Corrupción: una mirada ética. Por Salomón Lerner

La República – Domingo, 07 de octubre de 2012

En los últimos decenios, la corrupción en la vida pública se ha convertido en un tema de preocupación mundial. No es vista ya, simplemente, como “ruido” marginal al funcionamiento de los sistemas políticos y de la convivencia colectiva.  Hoy se la reconoce como uno de sus grandes disruptores, porque conspira contra la legitimidad de la democracia y el Estado de Derecho y porque afecta, a veces muy gravemente, el uso de los recursos públicos orientados a fines de interés colectivo.

Un acto de corrupción pública es, un acto de deslealtad frente a las reglas que deberían regir un comportamiento social honrado.

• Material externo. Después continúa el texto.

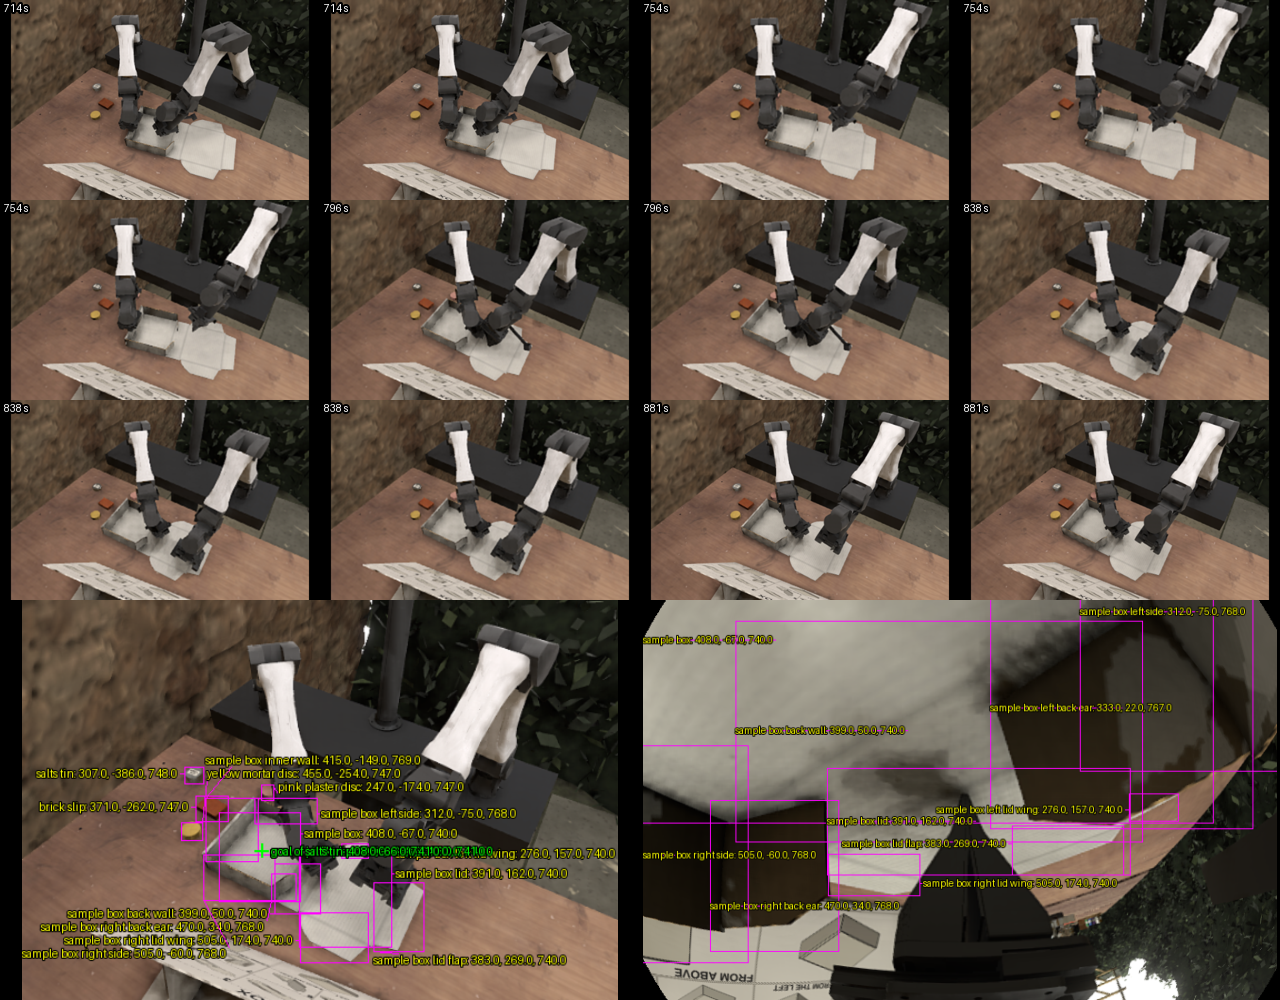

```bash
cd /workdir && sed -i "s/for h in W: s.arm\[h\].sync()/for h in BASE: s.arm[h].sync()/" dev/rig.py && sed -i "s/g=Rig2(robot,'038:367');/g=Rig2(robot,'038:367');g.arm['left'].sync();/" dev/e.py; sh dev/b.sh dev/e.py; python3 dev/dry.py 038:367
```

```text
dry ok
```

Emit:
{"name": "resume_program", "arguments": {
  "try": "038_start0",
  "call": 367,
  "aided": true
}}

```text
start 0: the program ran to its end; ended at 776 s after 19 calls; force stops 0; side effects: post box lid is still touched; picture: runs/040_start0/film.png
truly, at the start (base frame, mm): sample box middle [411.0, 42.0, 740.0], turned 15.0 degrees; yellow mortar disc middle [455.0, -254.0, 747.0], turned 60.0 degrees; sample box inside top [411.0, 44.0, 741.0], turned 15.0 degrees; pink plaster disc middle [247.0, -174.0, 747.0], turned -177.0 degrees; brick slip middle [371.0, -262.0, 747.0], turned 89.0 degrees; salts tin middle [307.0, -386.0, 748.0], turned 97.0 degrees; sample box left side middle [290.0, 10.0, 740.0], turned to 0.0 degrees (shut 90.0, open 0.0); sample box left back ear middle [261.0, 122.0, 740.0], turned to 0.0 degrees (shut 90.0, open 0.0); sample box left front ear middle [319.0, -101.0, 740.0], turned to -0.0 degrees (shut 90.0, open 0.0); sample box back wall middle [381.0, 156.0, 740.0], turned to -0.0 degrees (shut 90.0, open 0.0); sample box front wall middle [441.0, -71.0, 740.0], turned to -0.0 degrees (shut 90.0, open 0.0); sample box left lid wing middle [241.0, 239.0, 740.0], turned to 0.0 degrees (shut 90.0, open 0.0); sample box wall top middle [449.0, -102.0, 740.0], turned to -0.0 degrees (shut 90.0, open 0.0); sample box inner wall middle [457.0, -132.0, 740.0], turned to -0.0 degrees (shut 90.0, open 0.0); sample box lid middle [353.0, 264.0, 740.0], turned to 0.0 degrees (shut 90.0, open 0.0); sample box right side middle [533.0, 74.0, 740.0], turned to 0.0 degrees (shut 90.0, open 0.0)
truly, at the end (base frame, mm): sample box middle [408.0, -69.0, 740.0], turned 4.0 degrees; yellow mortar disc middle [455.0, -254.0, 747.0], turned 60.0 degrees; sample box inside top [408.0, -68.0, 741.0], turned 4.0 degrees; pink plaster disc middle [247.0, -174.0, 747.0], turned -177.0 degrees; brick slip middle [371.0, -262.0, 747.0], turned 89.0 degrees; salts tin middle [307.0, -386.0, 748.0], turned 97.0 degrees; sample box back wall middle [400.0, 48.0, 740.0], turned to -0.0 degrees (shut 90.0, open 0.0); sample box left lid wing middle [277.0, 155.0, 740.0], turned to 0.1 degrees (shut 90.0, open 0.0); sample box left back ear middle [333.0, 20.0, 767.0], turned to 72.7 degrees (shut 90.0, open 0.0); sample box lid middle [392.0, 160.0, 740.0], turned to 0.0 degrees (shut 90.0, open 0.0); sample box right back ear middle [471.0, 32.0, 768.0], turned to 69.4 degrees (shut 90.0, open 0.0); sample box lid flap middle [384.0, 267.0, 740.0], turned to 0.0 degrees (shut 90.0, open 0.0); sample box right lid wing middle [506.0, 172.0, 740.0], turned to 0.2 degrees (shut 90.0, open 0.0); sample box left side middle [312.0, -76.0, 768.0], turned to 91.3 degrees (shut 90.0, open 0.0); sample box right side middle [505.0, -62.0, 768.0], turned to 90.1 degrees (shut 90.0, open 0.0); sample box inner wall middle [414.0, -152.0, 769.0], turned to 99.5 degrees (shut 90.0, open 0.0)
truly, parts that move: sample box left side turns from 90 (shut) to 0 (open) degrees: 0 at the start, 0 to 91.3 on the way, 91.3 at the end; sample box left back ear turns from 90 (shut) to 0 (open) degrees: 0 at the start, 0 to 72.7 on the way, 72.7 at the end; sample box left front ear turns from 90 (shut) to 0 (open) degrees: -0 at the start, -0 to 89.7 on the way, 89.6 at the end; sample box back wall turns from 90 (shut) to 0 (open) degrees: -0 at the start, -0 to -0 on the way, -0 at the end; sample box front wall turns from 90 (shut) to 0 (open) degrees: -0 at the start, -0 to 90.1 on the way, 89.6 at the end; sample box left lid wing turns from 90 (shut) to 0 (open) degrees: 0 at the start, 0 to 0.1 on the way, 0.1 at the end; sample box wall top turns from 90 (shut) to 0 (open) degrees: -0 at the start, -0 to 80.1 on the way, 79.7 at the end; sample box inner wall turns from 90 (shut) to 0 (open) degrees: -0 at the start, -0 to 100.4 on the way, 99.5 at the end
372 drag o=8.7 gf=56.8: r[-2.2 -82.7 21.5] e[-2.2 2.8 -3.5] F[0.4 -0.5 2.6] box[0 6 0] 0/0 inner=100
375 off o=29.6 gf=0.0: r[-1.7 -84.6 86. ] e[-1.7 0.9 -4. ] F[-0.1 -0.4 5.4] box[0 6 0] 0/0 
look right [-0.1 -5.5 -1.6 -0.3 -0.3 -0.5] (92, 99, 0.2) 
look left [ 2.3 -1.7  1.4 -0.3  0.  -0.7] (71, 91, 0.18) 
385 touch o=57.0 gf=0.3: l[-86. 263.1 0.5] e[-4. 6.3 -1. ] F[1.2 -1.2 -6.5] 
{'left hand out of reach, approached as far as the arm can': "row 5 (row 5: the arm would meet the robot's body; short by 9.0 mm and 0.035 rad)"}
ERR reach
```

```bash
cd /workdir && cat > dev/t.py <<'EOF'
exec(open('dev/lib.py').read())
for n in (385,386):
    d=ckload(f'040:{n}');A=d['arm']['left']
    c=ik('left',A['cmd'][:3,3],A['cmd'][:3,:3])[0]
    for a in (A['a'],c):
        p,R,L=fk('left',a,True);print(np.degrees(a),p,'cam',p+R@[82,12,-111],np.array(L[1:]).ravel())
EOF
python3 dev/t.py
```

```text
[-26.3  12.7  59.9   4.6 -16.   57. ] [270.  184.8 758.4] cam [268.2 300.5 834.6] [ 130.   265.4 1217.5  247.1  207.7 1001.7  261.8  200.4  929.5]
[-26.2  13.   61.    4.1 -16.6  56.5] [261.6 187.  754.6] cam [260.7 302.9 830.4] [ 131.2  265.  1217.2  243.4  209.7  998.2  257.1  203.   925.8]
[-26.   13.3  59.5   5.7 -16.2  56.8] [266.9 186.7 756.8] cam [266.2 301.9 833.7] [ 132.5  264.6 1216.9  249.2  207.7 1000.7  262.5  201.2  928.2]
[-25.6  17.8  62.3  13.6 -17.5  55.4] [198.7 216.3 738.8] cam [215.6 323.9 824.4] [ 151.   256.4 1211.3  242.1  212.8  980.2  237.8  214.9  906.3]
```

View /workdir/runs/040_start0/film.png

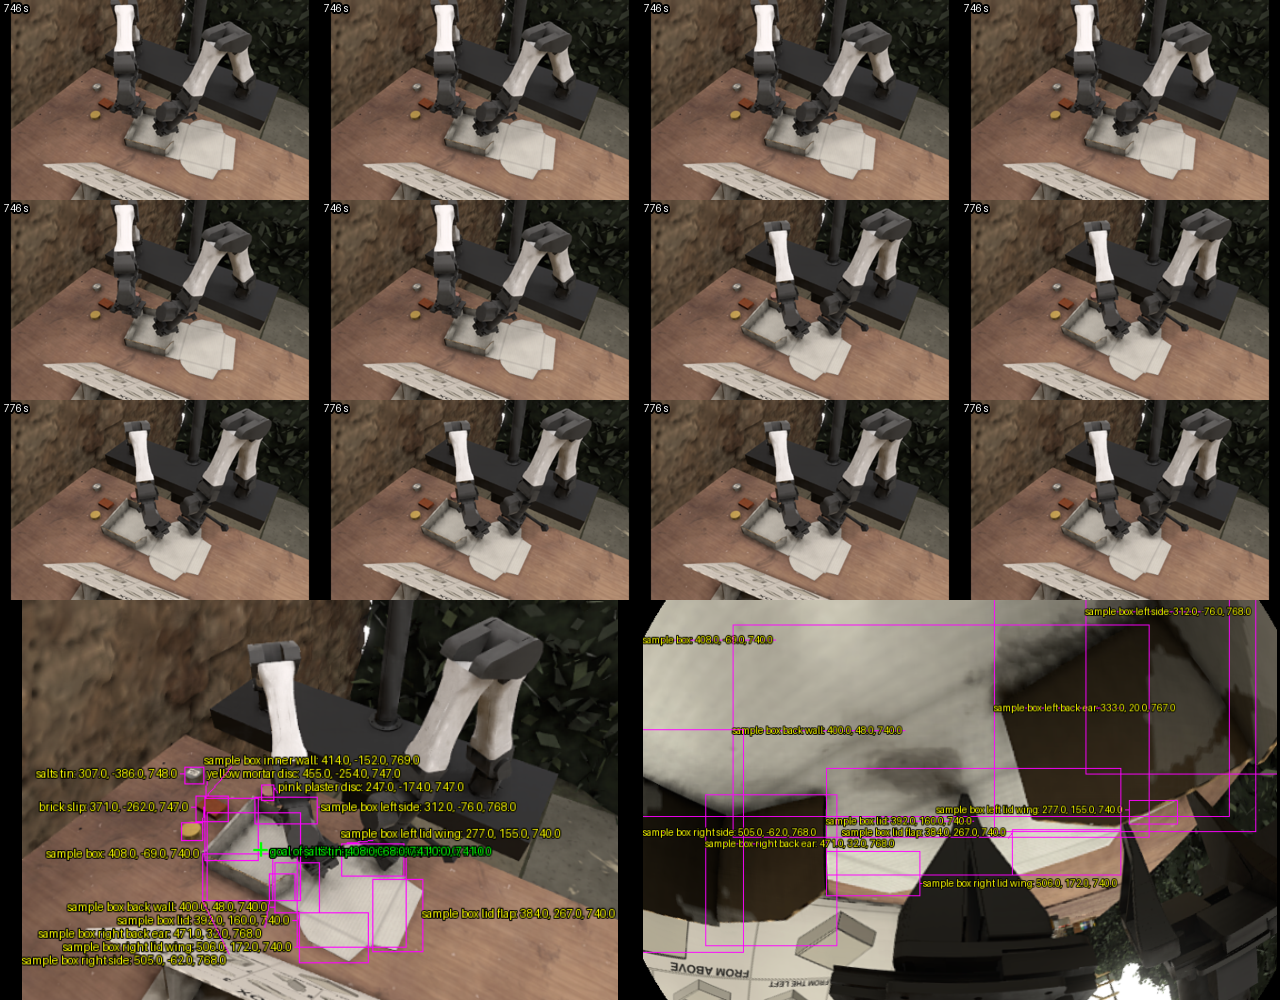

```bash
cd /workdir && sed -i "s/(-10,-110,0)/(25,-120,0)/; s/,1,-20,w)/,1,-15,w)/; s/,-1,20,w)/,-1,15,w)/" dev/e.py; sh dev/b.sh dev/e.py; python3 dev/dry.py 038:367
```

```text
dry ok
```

En términos prácticos, es el aprovechamiento deshonesto de lo público en provecho privado, lo cual se hace más grave cuando ese acto es realizado por sujetos en posición de autoridad.

Ahora bien, esa deslealtad significa la tergiversación general del pacto ciudadano, la vigencia de una asimetría en las relaciones entre gobernantes y gobernados y el deterioro de la confianza en la ley hasta despojarla de credibilidad, todo lo cual hace posible que nazca, en su lugar, un “sentido común” de resignación, de escepticismo y, por último, de cinismo frente a la ley, el Estado de Derecho y la simple idea de la honradez como valor indispensable para la función pública.

Preguntémonos: ¿hemos aceptado a la corrupción como ingrediente de nuestro pacto social? ¿Es ella la causa o más bien reflejo de un cierto colapso ético de nuestra sociedad?

Creo que la respuesta  se halla en la segunda opción: es manifestación de un problema moral que tendría que ser asociado con la crisis de ciudadanía que vivimos, desde antiguo, en el Perú. Me refiero con ello a la casi generalizada aceptación pasiva y a veces asertiva de la corrupción como una suerte de moral de la eficacia  que consagra el “pragmatismo” y la “viveza”.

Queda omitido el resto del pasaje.